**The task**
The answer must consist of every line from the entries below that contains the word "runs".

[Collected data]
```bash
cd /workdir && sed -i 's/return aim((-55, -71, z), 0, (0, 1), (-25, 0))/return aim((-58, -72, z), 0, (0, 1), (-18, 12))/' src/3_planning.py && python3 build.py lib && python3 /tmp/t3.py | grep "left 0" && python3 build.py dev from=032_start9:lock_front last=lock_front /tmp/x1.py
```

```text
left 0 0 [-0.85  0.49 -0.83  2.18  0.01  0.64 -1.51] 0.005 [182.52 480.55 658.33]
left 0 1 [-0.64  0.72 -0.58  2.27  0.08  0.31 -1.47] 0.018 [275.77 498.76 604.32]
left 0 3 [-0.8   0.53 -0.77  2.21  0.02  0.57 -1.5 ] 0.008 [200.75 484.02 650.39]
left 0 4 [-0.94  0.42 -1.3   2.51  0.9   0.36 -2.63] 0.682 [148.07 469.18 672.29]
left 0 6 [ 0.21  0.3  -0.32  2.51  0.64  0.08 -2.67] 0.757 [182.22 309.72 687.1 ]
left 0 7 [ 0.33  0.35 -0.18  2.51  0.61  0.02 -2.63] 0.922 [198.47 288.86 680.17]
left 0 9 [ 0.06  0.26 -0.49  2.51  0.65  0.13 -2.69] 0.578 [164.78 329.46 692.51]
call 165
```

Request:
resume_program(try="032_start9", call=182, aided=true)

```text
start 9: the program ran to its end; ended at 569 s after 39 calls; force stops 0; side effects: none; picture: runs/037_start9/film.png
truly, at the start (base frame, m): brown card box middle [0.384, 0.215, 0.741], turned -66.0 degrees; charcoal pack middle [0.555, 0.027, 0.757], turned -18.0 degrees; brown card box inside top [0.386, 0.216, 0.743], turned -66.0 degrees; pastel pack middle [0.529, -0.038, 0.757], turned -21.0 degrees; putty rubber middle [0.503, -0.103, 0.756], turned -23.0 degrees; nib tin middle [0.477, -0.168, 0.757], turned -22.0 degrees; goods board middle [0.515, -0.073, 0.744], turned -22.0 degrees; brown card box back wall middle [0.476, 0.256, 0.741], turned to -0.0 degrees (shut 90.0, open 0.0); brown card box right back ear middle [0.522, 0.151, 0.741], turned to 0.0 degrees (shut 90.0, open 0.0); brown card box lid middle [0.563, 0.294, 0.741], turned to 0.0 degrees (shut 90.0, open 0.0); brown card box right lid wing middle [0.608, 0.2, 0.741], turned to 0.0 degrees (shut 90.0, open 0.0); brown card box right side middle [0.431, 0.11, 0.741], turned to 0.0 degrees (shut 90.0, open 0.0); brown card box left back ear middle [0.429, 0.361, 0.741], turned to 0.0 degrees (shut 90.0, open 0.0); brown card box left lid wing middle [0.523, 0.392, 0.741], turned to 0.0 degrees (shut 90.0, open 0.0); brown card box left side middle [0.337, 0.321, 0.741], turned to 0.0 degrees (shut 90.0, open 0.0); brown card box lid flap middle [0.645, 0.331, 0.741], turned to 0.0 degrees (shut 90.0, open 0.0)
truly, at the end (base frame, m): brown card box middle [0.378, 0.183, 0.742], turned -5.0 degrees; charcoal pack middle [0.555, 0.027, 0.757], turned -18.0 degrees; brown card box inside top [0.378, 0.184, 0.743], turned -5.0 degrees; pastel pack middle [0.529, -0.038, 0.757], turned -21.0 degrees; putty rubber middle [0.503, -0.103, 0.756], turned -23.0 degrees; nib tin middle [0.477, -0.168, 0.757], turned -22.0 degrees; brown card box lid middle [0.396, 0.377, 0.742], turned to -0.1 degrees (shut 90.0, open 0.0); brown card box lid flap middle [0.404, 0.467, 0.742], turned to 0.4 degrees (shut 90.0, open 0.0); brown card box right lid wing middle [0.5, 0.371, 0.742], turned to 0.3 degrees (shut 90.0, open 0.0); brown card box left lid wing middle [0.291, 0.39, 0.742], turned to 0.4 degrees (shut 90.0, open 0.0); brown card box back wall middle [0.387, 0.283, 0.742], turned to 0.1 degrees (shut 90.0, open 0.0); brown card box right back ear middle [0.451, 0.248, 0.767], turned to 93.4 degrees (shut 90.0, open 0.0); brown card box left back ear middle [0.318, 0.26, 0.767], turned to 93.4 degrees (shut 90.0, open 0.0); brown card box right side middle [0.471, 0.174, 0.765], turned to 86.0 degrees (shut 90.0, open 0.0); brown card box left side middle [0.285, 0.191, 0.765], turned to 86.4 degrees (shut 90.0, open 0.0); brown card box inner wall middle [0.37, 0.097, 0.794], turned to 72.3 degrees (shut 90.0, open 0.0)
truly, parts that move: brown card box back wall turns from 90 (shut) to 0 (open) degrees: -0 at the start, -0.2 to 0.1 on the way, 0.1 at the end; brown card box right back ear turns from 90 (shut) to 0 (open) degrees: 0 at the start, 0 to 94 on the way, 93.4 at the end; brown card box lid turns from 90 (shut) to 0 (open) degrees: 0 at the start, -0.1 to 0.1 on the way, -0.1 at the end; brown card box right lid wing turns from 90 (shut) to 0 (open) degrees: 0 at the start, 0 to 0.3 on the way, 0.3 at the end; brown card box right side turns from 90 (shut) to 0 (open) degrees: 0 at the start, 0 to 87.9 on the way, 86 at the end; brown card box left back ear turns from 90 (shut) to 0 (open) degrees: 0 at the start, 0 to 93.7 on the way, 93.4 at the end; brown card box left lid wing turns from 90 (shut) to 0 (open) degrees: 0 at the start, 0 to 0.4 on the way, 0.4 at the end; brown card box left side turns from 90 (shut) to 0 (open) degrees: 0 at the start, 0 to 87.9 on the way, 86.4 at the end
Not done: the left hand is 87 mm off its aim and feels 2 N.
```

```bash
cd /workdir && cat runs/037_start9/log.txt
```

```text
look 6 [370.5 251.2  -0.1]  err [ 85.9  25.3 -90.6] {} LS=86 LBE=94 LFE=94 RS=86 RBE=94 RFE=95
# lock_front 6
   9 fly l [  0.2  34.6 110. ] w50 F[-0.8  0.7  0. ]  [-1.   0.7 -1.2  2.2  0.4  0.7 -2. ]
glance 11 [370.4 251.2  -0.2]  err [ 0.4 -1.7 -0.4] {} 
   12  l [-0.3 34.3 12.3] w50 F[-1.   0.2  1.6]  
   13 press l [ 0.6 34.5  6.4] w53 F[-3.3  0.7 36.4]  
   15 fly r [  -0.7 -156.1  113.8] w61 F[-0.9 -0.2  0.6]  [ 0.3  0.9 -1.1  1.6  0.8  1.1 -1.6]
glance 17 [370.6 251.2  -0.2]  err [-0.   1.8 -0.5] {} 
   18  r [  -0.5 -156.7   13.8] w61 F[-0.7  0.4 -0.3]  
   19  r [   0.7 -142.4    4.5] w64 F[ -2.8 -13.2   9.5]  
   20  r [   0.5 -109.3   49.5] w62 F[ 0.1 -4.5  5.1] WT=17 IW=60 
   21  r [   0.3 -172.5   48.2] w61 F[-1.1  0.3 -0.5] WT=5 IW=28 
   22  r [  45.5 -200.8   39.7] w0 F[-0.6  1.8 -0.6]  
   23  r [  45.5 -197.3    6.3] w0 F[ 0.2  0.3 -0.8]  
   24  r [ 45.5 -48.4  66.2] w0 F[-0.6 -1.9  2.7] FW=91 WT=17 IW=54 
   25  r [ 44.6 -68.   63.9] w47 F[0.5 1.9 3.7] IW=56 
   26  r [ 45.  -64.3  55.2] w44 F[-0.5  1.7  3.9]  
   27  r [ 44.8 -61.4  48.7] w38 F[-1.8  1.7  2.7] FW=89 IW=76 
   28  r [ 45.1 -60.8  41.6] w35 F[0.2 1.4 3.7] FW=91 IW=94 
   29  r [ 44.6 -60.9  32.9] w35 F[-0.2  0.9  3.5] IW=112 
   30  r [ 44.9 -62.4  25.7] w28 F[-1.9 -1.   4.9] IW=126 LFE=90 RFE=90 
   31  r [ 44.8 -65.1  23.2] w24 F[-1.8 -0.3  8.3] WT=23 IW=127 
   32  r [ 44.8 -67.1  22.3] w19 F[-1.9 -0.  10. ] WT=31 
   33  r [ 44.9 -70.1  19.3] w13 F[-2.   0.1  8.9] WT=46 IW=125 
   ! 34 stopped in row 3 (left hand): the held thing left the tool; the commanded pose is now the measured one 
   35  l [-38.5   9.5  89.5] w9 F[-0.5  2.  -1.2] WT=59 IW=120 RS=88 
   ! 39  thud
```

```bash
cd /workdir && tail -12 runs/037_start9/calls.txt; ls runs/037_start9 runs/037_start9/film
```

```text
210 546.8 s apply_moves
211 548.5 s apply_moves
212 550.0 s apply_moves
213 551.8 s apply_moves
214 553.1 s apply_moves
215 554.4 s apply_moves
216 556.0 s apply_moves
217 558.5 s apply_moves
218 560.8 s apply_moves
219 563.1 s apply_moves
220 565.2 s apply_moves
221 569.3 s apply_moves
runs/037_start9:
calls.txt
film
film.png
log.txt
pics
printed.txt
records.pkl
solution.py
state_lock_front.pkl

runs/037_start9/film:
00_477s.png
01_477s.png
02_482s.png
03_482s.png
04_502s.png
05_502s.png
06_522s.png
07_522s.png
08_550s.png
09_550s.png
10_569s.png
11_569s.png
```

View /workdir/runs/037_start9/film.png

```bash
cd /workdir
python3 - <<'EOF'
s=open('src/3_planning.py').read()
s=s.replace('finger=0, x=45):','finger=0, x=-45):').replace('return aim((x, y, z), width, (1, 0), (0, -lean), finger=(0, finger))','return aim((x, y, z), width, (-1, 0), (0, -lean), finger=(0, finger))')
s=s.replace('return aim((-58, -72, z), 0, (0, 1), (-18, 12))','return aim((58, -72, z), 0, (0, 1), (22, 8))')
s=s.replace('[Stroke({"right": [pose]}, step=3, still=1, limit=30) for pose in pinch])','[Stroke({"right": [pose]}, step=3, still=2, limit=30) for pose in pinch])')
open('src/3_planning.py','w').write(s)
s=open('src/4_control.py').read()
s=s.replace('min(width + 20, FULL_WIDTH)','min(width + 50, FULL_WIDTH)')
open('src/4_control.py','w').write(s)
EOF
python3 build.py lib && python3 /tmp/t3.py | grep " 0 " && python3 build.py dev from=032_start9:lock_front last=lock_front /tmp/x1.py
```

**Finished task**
start 9: the program ran to its end; ended at 569 s after 39 calls; force stops 0; side effects: none; picture: runs/037_start9/film.png
cd /workdir && cat runs/037_start9/log.txt
cd /workdir && tail -12 runs/037_start9/calls.txt; ls runs/037_start9 runs/037_start9/film
runs/037_start9:
runs/037_start9/film:
View /workdir/runs/037_start9/film.png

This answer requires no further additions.